Meanwhile in the TARDIS
Amy: There have been others travelling with you?
The Doctor: Yeah, sure. Loads of ’em, they’re just friends, y’know, chums, pals, mates, buddies – not mates – forget mates.
Amy: And out of all those friends how many, just out of curiosity, were girls?
The Doctor: Some of them I s’pose…
Doctor Who Season: Two scenes during S31.
Story Number: n/a, though – between 203 and 204; between 206 and 207.
Two scenes that are exclusive to the BBC disc versions (the DVD and Blu-ray) of the Doctor and Amy’s first season…
So why do these scenes exist? The form of them is probably because of the idea of providing some “value added” material to the discs from the BBC.
They fill in the gaps between two sets of adjacent stories in the season – that’s the form of them. As to the “why” of the actual content, Moffat seems to have written them with the potential audience of the discs in mind, which might include a sizeable proportion who don’t already have all the basic Doctor Who “knowledge”.

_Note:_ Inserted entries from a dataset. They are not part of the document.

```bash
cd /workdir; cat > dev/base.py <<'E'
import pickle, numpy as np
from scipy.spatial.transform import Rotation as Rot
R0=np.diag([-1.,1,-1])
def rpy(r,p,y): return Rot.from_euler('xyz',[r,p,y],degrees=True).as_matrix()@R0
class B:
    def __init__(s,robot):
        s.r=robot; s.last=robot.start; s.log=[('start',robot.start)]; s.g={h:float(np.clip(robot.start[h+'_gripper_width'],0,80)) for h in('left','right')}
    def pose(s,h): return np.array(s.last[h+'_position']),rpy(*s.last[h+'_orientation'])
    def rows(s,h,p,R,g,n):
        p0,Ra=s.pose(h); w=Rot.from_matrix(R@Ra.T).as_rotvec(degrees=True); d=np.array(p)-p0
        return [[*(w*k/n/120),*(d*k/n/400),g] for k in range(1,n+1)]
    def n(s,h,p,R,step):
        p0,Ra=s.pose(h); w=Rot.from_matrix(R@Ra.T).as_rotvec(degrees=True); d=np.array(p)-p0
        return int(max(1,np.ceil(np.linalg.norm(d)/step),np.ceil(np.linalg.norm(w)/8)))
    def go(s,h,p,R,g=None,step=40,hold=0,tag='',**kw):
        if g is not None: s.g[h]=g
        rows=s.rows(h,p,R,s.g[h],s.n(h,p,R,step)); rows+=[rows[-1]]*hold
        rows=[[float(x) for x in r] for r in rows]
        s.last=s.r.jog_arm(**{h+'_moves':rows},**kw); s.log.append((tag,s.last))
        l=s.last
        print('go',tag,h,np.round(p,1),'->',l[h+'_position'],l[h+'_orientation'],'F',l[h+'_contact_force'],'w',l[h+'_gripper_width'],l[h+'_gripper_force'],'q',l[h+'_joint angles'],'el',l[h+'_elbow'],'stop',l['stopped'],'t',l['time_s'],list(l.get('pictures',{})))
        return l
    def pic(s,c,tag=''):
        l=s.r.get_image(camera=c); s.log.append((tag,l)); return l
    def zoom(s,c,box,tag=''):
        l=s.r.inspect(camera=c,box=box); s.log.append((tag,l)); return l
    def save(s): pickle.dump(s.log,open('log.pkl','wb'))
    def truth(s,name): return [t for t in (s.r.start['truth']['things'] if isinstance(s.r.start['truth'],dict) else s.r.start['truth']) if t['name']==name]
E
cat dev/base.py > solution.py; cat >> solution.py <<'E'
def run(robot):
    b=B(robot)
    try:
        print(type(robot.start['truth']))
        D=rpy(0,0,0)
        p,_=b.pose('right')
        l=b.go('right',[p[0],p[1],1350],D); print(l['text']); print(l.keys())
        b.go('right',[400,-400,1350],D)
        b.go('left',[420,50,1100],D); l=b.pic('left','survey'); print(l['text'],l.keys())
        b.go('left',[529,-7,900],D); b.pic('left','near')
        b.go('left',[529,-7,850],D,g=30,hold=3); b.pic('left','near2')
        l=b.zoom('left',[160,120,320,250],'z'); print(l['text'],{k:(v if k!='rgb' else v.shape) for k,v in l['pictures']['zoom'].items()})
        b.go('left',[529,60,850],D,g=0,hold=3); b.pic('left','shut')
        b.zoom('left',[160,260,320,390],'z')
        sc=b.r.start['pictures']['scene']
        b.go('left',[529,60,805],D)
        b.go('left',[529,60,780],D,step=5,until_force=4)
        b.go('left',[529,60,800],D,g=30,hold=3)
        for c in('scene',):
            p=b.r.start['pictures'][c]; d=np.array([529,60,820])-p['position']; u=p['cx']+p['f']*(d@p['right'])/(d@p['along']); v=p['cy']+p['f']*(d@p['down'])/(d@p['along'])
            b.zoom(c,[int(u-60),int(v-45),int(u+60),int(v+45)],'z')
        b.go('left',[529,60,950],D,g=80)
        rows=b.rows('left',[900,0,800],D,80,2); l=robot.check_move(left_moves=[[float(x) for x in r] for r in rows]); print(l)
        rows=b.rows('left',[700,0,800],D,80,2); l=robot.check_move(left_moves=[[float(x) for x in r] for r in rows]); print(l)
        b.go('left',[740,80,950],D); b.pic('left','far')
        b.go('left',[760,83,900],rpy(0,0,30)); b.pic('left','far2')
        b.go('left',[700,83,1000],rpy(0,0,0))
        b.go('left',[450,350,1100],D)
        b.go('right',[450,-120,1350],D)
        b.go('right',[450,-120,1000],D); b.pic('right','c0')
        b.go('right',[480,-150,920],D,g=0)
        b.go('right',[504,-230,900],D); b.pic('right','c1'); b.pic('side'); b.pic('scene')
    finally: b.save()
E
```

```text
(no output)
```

If the main basic elements of the show (as argued in this review of Victory of the Daleks) are: the Doctor and the Daleks, these the other basic elements are (a) the TARDIS and (b) the Doctor’s companion – and these two scenes are here to fill in a bit of history for both.
The first scene – set between The Eleventh Hour and The Beast Below and actually bridging them so there’s an absolute continuous join between their last and first scenes – when filling the viewer in on the TARDIS also answers a few pertinent questions about its Time Lord pilot, with Amy quizzing the alien Doctor, on whether he’s “a tiny little slug in a human suit, is that why you walk like that?” – “Amy, this is me!” It’s interesting that this kind of question hasn’t come up more often in the programme – actually during The Daleks’ Master Plan the question is posed though, whether the Doctor’s appearance is just a ploy to look human.
The scene ends underscoring the rather eccentric nature of the Eleventh Doctor with him, er, encouraging Amy to enjoy the wonders of space.
The next scene – which is between Flesh and Stone and The Vampires of Venice but more of a coda to the previous episode – is all about “the companion”.
“Aw, typical bloke, straight to fixing his motor” – the Doctor isn’t that interested in Amy’s advances towards him. The scene actually starts the same way as the 2008 Amy Pond was introduced – with a slow camera move from legs and up. He’s not a bloke though, the Doctor protests.
“Then what are you like?”
“Gandalf. A space Gandalf. The little green one in Star Wars“, as he makes a lightsaber noise.
“You really are not. You. Are. A bloke”
There’s an interesting description of this Doctor showing off to all the girls from Amy – which actually fits this Doctor (The Vampires of Venice) in a way it wouldn’t for all of the 11 Doctors.
After all this banter – the reason for the Doctor’s companions (according to number Eleven), it’s to have a unjaded perspective on the TARDIS travels, “after a while, everything is just STUFF” for him. This poignant moment is glided over though as it’s back to Amy quizzing the Doctor.
In the RTD era, a companion finding out she “wasn’t the first” was a major – emotional, dramatic – plot thread of the story School Reunion. Here it’s used for some farcical comedy and some saucy lines from the pen of Moffat.
“And out of all those friends how many, just out of curiosity, were girls?”
“Some of them I s’pose…”
Amy manages to get the TARDIS (or rather manages to get the Doctor to get the TARDIS) to play a recap of the past companions after querying whether the female companions were “hot” – the Doctor has already said it’s “probably, slightly, a little bit over” half of the companions were women. Were they hot?
“Probably not. Maybe one or two”.
The TARDIS shows the Doctor hasn’t exactly been describing the history of Doctor Who accurately as a parade of attractive women fills the TARDIS screen.
So the Doctor protesting he’s just not interested in what Amy was propositioning at the start of the scene doesn’t sound quite so convincing to Amy as she goggles – “Ooh, Gandalf!”, she admonishes.
“Is that a leather bikini?”
Moffat’s Doctor Who doesn’t shy away from pointing up some of the apparent absurdities of the show, and also weaves them into the comedy. The Doctor tries to change the subject by making plans for the next adventure in Venice, with Rory.